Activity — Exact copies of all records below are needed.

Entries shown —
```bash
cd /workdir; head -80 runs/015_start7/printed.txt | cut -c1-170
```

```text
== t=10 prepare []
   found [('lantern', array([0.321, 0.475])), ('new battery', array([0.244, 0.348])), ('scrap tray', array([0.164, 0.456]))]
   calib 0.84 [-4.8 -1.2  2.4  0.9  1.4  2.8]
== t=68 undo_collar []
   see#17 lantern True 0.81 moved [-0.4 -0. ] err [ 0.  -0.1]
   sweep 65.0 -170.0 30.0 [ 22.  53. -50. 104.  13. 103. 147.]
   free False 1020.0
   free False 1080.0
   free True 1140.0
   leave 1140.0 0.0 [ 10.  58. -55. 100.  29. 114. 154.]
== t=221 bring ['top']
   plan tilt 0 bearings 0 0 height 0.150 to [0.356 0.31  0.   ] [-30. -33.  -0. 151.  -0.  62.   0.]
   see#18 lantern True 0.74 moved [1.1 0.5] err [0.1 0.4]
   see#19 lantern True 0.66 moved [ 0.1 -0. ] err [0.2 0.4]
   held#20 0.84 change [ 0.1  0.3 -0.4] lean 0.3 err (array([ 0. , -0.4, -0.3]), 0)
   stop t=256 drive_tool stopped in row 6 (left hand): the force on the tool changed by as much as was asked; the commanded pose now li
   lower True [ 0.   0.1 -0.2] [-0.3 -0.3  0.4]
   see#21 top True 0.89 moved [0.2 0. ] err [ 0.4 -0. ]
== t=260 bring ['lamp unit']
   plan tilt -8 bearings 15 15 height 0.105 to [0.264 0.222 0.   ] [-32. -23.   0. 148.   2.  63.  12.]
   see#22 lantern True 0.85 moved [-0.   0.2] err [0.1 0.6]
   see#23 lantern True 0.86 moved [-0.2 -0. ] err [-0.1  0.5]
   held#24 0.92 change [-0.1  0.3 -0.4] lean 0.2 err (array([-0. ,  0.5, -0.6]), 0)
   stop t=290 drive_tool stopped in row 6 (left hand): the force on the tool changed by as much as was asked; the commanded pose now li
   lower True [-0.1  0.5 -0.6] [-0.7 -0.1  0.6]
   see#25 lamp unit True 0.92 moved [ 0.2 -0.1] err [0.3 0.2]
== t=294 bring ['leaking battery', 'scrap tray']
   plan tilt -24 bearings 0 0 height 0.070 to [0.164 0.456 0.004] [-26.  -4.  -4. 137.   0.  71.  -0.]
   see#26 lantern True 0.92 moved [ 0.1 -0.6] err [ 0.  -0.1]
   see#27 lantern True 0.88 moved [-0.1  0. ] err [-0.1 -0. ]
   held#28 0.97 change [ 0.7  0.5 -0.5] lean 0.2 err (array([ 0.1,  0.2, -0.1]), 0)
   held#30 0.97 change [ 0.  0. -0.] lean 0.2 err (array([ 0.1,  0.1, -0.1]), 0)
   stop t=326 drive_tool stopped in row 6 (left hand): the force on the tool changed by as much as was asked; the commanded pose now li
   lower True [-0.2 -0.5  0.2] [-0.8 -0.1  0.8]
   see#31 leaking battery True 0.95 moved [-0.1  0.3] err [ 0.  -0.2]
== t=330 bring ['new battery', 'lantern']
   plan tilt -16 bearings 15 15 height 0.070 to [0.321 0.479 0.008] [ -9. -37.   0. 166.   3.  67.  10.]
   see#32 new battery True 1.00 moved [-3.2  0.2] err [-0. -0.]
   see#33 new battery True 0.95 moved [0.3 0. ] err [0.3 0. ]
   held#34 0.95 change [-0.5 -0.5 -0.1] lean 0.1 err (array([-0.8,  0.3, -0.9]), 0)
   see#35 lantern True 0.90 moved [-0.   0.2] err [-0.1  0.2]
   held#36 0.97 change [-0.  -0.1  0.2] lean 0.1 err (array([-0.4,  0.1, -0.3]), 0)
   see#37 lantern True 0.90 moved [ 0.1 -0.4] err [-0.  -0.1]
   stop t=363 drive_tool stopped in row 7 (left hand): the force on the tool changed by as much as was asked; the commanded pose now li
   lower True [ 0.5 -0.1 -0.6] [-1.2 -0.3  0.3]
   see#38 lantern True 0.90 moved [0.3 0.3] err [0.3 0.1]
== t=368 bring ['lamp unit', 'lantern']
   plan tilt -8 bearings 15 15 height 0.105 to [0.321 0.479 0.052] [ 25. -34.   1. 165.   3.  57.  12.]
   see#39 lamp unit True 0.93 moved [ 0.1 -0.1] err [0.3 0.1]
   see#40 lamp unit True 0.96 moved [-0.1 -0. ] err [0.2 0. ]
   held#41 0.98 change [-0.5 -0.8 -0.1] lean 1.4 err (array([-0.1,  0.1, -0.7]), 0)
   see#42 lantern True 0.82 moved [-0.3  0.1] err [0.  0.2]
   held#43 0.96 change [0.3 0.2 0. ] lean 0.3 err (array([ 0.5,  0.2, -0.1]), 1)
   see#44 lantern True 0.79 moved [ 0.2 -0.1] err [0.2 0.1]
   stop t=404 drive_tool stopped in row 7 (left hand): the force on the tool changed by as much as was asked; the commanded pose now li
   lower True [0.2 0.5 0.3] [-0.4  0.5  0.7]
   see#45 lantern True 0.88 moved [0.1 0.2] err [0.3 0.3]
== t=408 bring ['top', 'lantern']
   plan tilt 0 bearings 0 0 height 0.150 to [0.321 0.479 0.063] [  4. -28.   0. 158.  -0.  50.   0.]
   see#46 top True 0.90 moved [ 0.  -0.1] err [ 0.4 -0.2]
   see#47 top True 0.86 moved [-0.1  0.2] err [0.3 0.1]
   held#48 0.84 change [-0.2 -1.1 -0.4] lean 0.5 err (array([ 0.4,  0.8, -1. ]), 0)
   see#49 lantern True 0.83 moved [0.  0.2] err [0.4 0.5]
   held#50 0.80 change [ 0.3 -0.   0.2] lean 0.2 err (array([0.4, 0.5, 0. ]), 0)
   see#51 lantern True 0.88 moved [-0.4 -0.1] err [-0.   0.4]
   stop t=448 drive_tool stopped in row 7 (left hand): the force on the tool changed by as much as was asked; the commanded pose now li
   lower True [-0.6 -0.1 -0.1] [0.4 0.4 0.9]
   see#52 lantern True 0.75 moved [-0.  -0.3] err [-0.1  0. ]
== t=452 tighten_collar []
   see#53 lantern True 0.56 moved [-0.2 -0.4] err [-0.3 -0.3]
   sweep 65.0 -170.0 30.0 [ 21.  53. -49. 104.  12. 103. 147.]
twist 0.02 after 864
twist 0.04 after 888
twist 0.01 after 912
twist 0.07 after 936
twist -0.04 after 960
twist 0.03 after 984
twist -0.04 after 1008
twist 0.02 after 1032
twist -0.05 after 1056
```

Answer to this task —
```bash
cd /workdir; head -80 runs/015_start7/printed.txt | cut -c1-170
```

```text
== t=10 prepare []
   found [('lantern', array([0.321, 0.475])), ('new battery', array([0.244, 0.348])), ('scrap tray', array([0.164, 0.456]))]
   calib 0.84 [-4.8 -1.2  2.4  0.9  1.4  2.8]
== t=68 undo_collar []
   see#17 lantern True 0.81 moved [-0.4 -0. ] err [ 0.  -0.1]
   sweep 65.0 -170.0 30.0 [ 22.  53. -50. 104.  13. 103. 147.]
   free False 1020.0
   free False 1080.0
   free True 1140.0
   leave 1140.0 0.0 [ 10.  58. -55. 100.  29. 114. 154.]
== t=221 bring ['top']
   plan tilt 0 bearings 0 0 height 0.150 to [0.356 0.31  0.   ] [-30. -33.  -0. 151.  -0.  62.   0.]
   see#18 lantern True 0.74 moved [1.1 0.5] err [0.1 0.4]
   see#19 lantern True 0.66 moved [ 0.1 -0. ] err [0.2 0.4]
   held#20 0.84 change [ 0.1  0.3 -0.4] lean 0.3 err (array([ 0. , -0.4, -0.3]), 0)
   stop t=256 drive_tool stopped in row 6 (left hand): the force on the tool changed by as much as was asked; the commanded pose now li
   lower True [ 0.   0.1 -0.2] [-0.3 -0.3  0.4]
   see#21 top True 0.89 moved [0.2 0. ] err [ 0.4 -0. ]
== t=260 bring ['lamp unit']
   plan tilt -8 bearings 15 15 height 0.105 to [0.264 0.222 0.   ] [-32. -23.   0. 148.   2.  63.  12.]
   see#22 lantern True 0.85 moved [-0.   0.2] err [0.1 0.6]
   see#23 lantern True 0.86 moved [-0.2 -0. ] err [-0.1  0.5]
   held#24 0.92 change [-0.1  0.3 -0.4] lean 0.2 err (array([-0. ,  0.5, -0.6]), 0)
   stop t=290 drive_tool stopped in row 6 (left hand): the force on the tool changed by as much as was asked; the commanded pose now li
   lower True [-0.1  0.5 -0.6] [-0.7 -0.1  0.6]
   see#25 lamp unit True 0.92 moved [ 0.2 -0.1] err [0.3 0.2]
== t=294 bring ['leaking battery', 'scrap tray']
   plan tilt -24 bearings 0 0 height 0.070 to [0.164 0.456 0.004] [-26.  -4.  -4. 137.   0.  71.  -0.]
   see#26 lantern True 0.92 moved [ 0.1 -0.6] err [ 0.  -0.1]
   see#27 lantern True 0.88 moved [-0.1  0. ] err [-0.1 -0. ]
   held#28 0.97 change [ 0.7  0.5 -0.5] lean 0.2 err (array([ 0.1,  0.2, -0.1]), 0)
   held#30 0.97 change [ 0.  0. -0.] lean 0.2 err (array([ 0.1,  0.1, -0.1]), 0)
   stop t=326 drive_tool stopped in row 6 (left hand): the force on the tool changed by as much as was asked; the commanded pose now li
   lower True [-0.2 -0.5  0.2] [-0.8 -0.1  0.8]
   see#31 leaking battery True 0.95 moved [-0.1  0.3] err [ 0.  -0.2]
== t=330 bring ['new battery', 'lantern']
   plan tilt -16 bearings 15 15 height 0.070 to [0.321 0.479 0.008] [ -9. -37.   0. 166.   3.  67.  10.]
   see#32 new battery True 1.00 moved [-3.2  0.2] err [-0. -0.]
   see#33 new battery True 0.95 moved [0.3 0. ] err [0.3 0. ]
   held#34 0.95 change [-0.5 -0.5 -0.1] lean 0.1 err (array([-0.8,  0.3, -0.9]), 0)
   see#35 lantern True 0.90 moved [-0.   0.2] err [-0.1  0.2]
   held#36 0.97 change [-0.  -0.1  0.2] lean 0.1 err (array([-0.4,  0.1, -0.3]), 0)
   see#37 lantern True 0.90 moved [ 0.1 -0.4] err [-0.  -0.1]
   stop t=363 drive_tool stopped in row 7 (left hand): the force on the tool changed by as much as was asked; the commanded pose now li
   lower True [ 0.5 -0.1 -0.6] [-1.2 -0.3  0.3]
   see#38 lantern True 0.90 moved [0.3 0.3] err [0.3 0.1]
== t=368 bring ['lamp unit', 'lantern']
   plan tilt -8 bearings 15 15 height 0.105 to [0.321 0.479 0.052] [ 25. -34.   1. 165.   3.  57.  12.]
   see#39 lamp unit True 0.93 moved [ 0.1 -0.1] err [0.3 0.1]
   see#40 lamp unit True 0.96 moved [-0.1 -0. ] err [0.2 0. ]
   held#41 0.98 change [-0.5 -0.8 -0.1] lean 1.4 err (array([-0.1,  0.1, -0.7]), 0)
   see#42 lantern True 0.82 moved [-0.3  0.1] err [0.  0.2]
   held#43 0.96 change [0.3 0.2 0. ] lean 0.3 err (array([ 0.5,  0.2, -0.1]), 1)
   see#44 lantern True 0.79 moved [ 0.2 -0.1] err [0.2 0.1]
   stop t=404 drive_tool stopped in row 7 (left hand): the force on the tool changed by as much as was asked; the commanded pose now li
   lower True [0.2 0.5 0.3] [-0.4  0.5  0.7]
   see#45 lantern True 0.88 moved [0.1 0.2] err [0.3 0.3]
== t=408 bring ['top', 'lantern']
   plan tilt 0 bearings 0 0 height 0.150 to [0.321 0.479 0.063] [  4. -28.   0. 158.  -0.  50.   0.]
   see#46 top True 0.90 moved [ 0.  -0.1] err [ 0.4 -0.2]
   see#47 top True 0.86 moved [-0.1  0.2] err [0.3 0.1]
   held#48 0.84 change [-0.2 -1.1 -0.4] lean 0.5 err (array([ 0.4,  0.8, -1. ]), 0)
   see#49 lantern True 0.83 moved [0.  0.2] err [0.4 0.5]
   held#50 0.80 change [ 0.3 -0.   0.2] lean 0.2 err (array([0.4, 0.5, 0. ]), 0)
   see#51 lantern True 0.88 moved [-0.4 -0.1] err [-0.   0.4]
   stop t=448 drive_tool stopped in row 7 (left hand): the force on the tool changed by as much as was asked; the commanded pose now li
   lower True [-0.6 -0.1 -0.1] [0.4 0.4 0.9]
   see#52 lantern True 0.75 moved [-0.  -0.3] err [-0.1  0. ]
== t=452 tighten_collar []
   see#53 lantern True 0.56 moved [-0.2 -0.4] err [-0.3 -0.3]
   sweep 65.0 -170.0 30.0 [ 21.  53. -49. 104.  12. 103. 147.]
twist 0.02 after 864
twist 0.04 after 888
twist 0.01 after 912
twist 0.07 after 936
twist -0.04 after 960
twist 0.03 after 984
twist -0.04 after 1008
twist 0.02 after 1032
twist -0.05 after 1056
```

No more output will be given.